In the last day or two there have been some Facebook posts around the issue of young people, tweens and teens, and discretion in what they post and what they're invited to read in the FB accounts of their adult friends.
A minister writes about talking with the parents of his youth group members of some of the behaviors he has read about on FB. There are reports of law enforcement using FB posts to track down wanted people. Someone mused about FB posts supporting or discrediting alibis in court.
All of this troubles me greatly, but perhaps not for the reasons you might suppose.

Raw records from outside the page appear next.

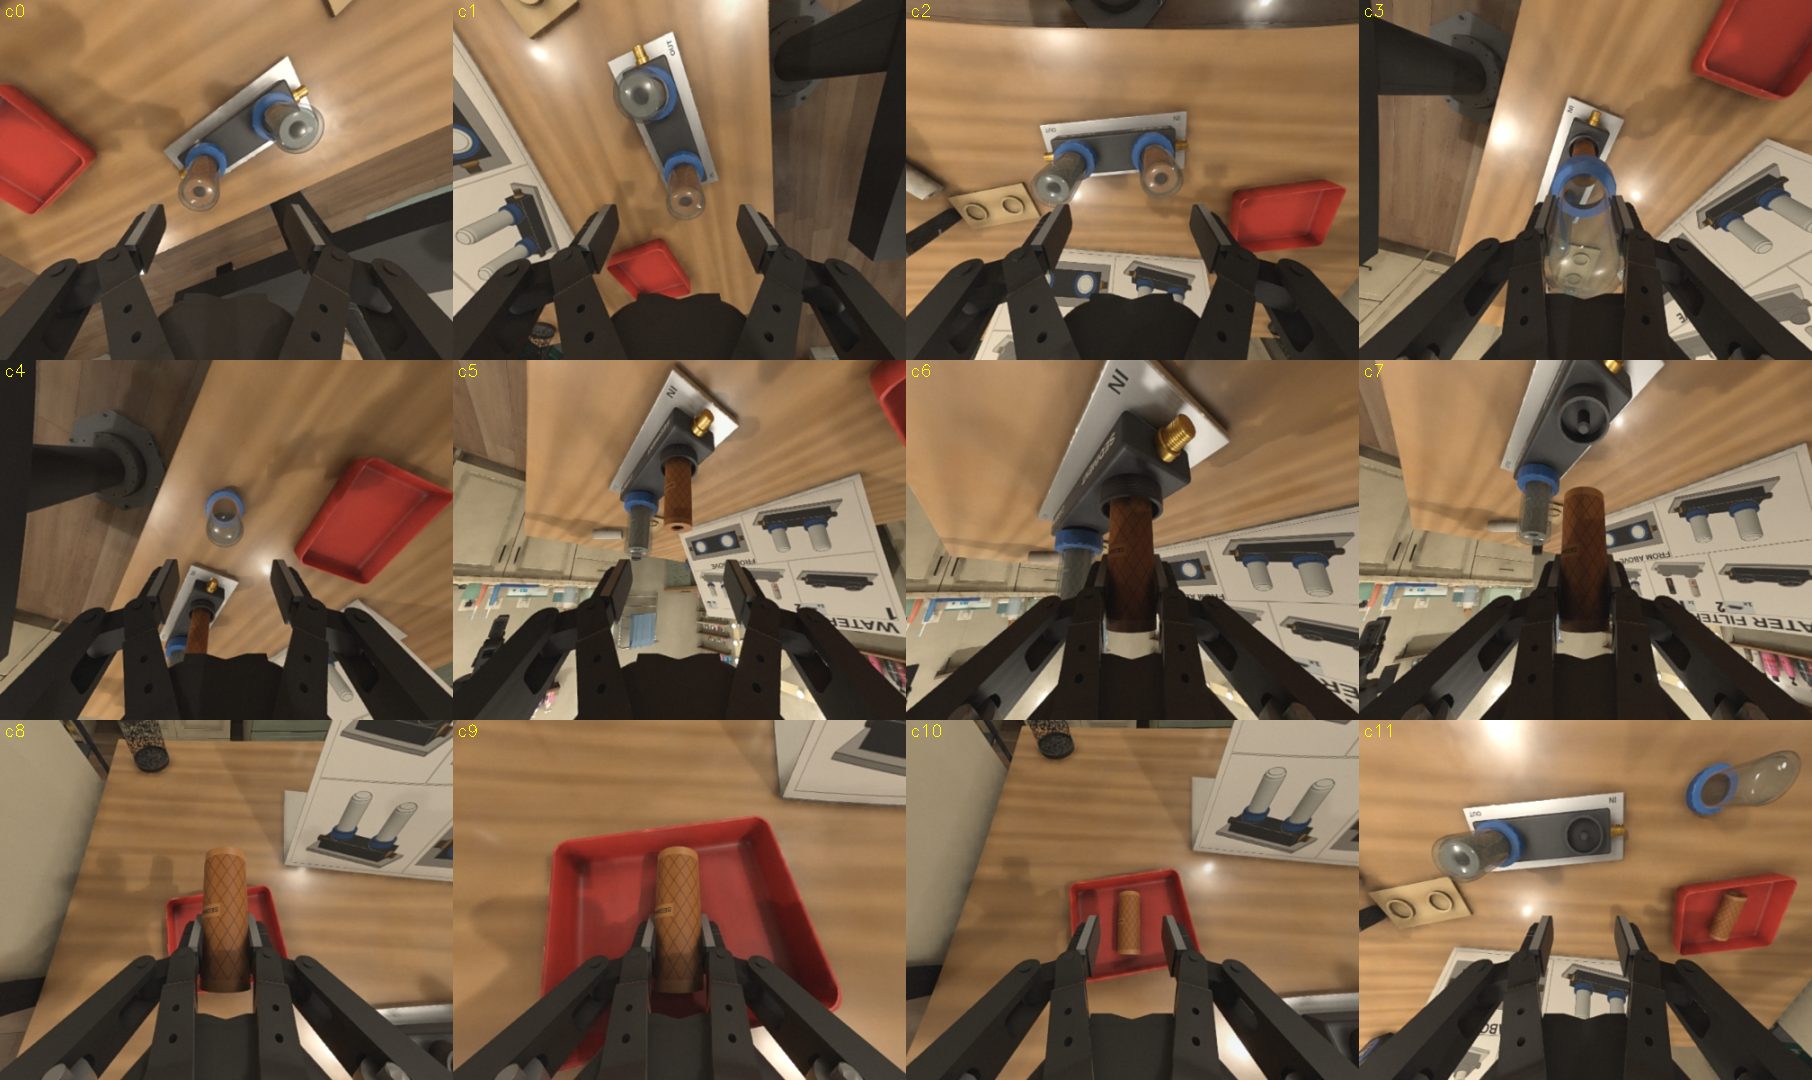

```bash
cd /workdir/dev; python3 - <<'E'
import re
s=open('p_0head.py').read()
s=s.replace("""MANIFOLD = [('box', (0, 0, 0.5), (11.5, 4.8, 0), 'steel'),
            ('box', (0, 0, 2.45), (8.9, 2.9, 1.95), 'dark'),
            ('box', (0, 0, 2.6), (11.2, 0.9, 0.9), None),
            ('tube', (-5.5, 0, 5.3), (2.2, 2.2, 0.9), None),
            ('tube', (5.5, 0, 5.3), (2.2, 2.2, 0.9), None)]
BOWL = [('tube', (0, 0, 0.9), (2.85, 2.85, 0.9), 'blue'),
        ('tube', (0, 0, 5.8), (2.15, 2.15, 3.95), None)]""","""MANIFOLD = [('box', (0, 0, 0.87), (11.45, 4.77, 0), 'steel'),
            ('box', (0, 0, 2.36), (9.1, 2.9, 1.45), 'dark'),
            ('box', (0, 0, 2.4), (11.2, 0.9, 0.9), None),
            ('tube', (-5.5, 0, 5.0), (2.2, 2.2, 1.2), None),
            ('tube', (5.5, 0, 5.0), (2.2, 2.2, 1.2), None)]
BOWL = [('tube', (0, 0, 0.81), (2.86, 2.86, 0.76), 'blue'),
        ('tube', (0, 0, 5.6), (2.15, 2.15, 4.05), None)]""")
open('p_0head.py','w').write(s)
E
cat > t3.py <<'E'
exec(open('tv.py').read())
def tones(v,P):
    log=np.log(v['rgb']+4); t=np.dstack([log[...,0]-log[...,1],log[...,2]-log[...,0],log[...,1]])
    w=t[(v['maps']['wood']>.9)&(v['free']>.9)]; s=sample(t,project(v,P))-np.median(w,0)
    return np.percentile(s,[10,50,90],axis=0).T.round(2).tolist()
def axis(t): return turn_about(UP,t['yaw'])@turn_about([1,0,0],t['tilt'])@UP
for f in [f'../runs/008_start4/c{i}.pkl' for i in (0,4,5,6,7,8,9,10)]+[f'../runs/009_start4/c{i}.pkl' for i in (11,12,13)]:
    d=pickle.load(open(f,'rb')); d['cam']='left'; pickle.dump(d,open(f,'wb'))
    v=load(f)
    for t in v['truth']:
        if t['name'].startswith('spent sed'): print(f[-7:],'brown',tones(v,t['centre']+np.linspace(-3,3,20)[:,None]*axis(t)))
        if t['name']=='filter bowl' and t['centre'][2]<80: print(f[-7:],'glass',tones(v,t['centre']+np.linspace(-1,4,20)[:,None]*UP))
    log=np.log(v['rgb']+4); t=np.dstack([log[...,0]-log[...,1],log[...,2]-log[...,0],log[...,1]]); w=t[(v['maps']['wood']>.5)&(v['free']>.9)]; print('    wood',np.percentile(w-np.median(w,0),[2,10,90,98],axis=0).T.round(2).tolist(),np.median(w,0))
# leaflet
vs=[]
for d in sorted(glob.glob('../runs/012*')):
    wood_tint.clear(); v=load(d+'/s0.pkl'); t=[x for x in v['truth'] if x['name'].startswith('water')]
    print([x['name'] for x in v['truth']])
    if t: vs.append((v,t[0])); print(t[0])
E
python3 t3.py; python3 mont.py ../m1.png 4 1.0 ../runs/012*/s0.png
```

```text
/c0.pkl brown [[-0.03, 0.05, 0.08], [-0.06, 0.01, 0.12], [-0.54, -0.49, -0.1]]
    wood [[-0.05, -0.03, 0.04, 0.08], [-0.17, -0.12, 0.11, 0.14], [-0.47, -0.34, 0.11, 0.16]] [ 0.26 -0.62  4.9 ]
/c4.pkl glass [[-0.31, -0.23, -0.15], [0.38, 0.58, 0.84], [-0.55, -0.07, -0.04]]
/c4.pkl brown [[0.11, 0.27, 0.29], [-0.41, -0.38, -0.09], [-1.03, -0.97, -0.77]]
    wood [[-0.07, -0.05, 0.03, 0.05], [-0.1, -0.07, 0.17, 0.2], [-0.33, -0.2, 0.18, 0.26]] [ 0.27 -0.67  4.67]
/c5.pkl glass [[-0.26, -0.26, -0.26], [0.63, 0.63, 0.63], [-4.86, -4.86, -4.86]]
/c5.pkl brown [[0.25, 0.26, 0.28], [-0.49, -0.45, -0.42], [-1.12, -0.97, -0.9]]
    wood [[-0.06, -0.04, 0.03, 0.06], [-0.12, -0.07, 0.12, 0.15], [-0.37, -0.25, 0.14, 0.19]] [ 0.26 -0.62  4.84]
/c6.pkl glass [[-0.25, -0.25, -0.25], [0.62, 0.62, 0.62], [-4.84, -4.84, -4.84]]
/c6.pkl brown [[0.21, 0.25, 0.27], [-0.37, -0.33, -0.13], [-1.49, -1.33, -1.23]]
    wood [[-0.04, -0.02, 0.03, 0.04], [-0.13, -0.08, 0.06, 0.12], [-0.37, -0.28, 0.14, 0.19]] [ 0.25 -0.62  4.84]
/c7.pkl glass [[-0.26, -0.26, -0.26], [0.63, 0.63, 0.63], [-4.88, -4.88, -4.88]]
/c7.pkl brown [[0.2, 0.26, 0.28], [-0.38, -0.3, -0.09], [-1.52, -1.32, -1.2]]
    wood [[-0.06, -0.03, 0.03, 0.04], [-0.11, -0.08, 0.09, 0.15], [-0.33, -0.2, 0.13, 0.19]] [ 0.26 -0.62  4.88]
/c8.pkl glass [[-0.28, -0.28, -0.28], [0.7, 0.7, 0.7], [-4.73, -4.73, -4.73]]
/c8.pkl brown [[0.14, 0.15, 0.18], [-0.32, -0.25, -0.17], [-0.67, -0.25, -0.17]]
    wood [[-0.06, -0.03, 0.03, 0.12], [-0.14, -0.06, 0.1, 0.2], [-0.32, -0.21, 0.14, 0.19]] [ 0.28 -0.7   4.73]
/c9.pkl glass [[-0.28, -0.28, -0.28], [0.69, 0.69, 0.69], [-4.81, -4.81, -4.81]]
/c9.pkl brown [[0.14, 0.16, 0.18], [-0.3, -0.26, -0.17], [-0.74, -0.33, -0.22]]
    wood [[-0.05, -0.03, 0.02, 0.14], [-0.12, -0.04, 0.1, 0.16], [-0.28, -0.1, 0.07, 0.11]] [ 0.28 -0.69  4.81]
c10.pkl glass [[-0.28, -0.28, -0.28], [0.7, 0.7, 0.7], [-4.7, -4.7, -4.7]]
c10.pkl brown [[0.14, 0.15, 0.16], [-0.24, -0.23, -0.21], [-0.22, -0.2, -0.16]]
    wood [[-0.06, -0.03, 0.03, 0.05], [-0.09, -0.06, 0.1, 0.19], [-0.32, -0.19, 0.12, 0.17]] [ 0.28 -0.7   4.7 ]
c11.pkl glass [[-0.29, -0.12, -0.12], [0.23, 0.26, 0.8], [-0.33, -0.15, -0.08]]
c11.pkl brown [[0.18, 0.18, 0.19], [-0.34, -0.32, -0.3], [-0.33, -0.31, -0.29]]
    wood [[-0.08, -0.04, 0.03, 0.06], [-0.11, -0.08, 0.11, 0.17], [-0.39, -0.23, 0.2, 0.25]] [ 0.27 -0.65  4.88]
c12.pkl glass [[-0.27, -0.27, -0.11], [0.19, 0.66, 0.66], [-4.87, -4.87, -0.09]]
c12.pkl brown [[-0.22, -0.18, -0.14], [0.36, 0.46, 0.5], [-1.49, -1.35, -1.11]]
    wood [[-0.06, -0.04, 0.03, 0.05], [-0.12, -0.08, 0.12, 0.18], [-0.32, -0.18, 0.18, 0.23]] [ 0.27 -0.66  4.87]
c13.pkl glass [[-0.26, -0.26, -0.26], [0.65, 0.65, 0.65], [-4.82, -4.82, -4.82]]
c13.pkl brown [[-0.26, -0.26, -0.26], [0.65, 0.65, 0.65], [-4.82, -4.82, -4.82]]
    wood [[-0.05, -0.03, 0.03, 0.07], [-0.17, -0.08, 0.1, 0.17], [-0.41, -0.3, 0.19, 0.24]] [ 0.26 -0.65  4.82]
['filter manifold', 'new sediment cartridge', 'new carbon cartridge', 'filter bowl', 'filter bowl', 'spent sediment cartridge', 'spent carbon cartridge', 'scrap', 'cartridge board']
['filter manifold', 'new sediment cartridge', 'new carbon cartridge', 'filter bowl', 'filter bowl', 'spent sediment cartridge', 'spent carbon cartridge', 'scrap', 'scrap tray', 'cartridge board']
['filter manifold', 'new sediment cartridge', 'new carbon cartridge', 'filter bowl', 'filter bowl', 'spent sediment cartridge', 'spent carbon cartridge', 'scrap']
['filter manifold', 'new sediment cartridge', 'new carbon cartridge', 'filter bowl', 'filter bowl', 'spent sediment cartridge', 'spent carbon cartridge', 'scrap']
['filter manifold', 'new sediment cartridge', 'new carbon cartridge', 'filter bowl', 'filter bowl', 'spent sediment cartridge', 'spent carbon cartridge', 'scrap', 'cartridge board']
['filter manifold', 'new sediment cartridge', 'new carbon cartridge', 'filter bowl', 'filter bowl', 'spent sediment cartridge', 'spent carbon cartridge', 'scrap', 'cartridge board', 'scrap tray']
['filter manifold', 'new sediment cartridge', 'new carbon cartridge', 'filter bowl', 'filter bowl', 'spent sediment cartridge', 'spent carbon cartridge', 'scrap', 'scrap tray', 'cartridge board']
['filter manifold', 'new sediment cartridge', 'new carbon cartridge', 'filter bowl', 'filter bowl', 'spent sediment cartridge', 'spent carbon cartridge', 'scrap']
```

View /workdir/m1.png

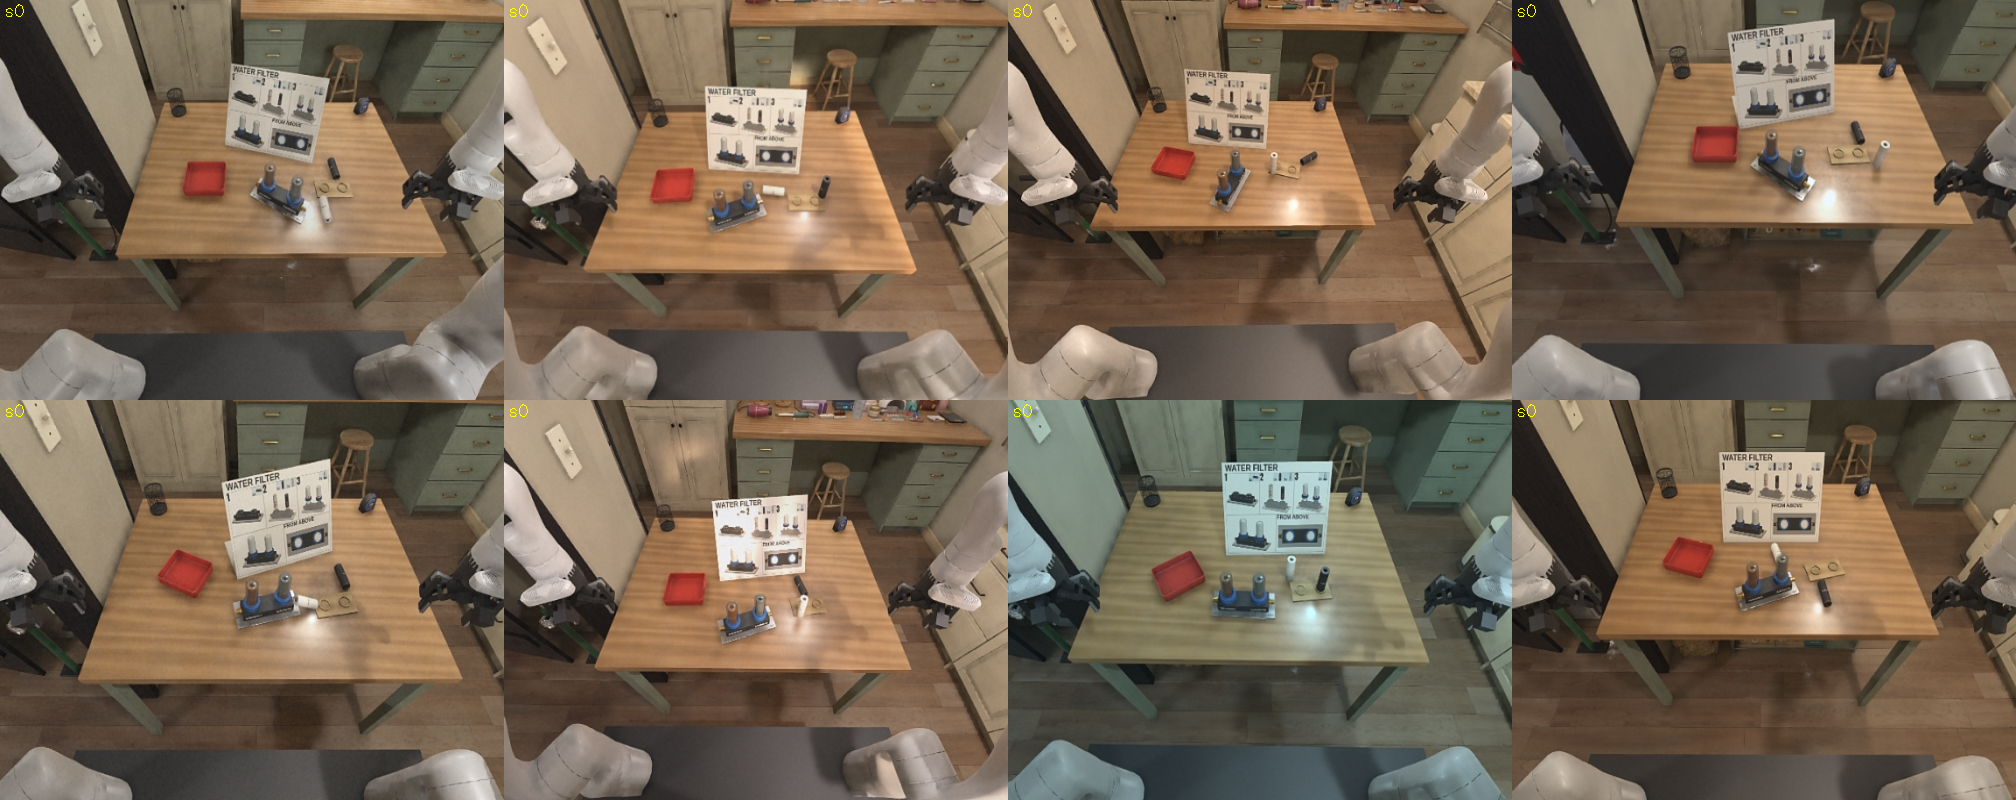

It's been almost fifty years since I was a tween, but I still remember with exquisite squeamishness how much I longed to experiment and how scared I was of getting caught saying or doing something stupid, hurtful to self or others, embarrassing or even a "little bit" illegal. Looking back on my tween and teen years, I am so very grateful for the tolerance and good judgment of the adults around me - parents and teachers - who kindly and wisely averted their judgment when I tried on some bad behavior.
I grew up in the inner city of Detroit, and that bad behavior included everything from using multiple variations of the "f-" word to calling a teacher a name out loud in class to threatening to beat up another girl to trying pot and alcohol to staying out late in unsavory neighborhoods. I was a good kid who was experimenting, and the adults in my life knew me for who I was and not for what my experimental behavior pointed to.
I think we've reached a sort of absolutist mentality which is not helpful to how we develop as moral beings. An absolutist mentality makes judgments before it engages relationships. It cares more about "right and wrong" than about Johnny and Mary and what's going on with them. It sends a message of self-righteousness when young people can see perfectly well for themselves our foibles and flaws. I'm not talking about the absolute right and wrong of behaviors like murder and assault. Rather, I am talking about the space for tweens and teens to learn from bad behavior - to make mistakes, confront their mistakes in a loving environment and grow beyond those mistakes with forgiveness and guidance.
I am a firm believer in the philosophy that we raise our kids to grow away from us, and part of the preparation for growing away from us is giving them the space to figure things out by trying things out with the safety net of us adults being in the surrounding background. I often think about animal parents and the grief that they must feel, if one can anthropomorphize animals in general, when they push the little bird out of the nest or send a feline cub to hunt by itself for the first time. Things don't always turn out well, but to do less than allow our young ones to experiment and make mistakes means that we cripple them rather than prepare them for what comes later in life on their own.
Parenting, teaching and leading young people are all about building and nurturing relationships. Those relationships must be built on love, respect and understanding. Most of the time, we figure out how to do the love part of being the adult in relationship with young people. It's the respect and understanding parts where we frequently miss the mark. Respect of the young people in our lives also includes keeping confidences (when safety is not an imminent concern) and valuing our relationships with them at least as much as we do our relationships with their parents and guardians.
Understanding where another person is coming from is difficult no matter the relationship. Think about your relationships with your spouse, co-workers and neighbors. When there are disparities of generational age (adult parent and tween or teen child) and power based on experience and control of resources (you've got the years of living, the money and the car keys), the difficulties in achieving understanding are magnified. And suffice to say, respecting that which we do not understand, and therefore, have difficulty valuing, is extremely difficult.
I think that ultimately, having and nurturing relationships with young people, where you as the adult take the time to listen, try to understand what you're hearing and withhold judgment even when you're convinced you're right, might just make the difference in a young person's life.
I just read this morning of a 13-year old who committed suicide. Suicide among tweens and teens is not unusual these days. I can't help but wonder if having an adult who took the time to just listen, not talk, not judge, not be the wise one, but who just listened, would have made any difference in the lives of young suicide victims. Speaking as one who remembers feeling despair so dark at age 15 that suicide was an option right alongside of graduating and going to college, it was a 25-year old adult who took the time to sit in a car in the dark talking with me for hours at a time who made the difference in my life. I will always be grateful for her friendship to a teenager.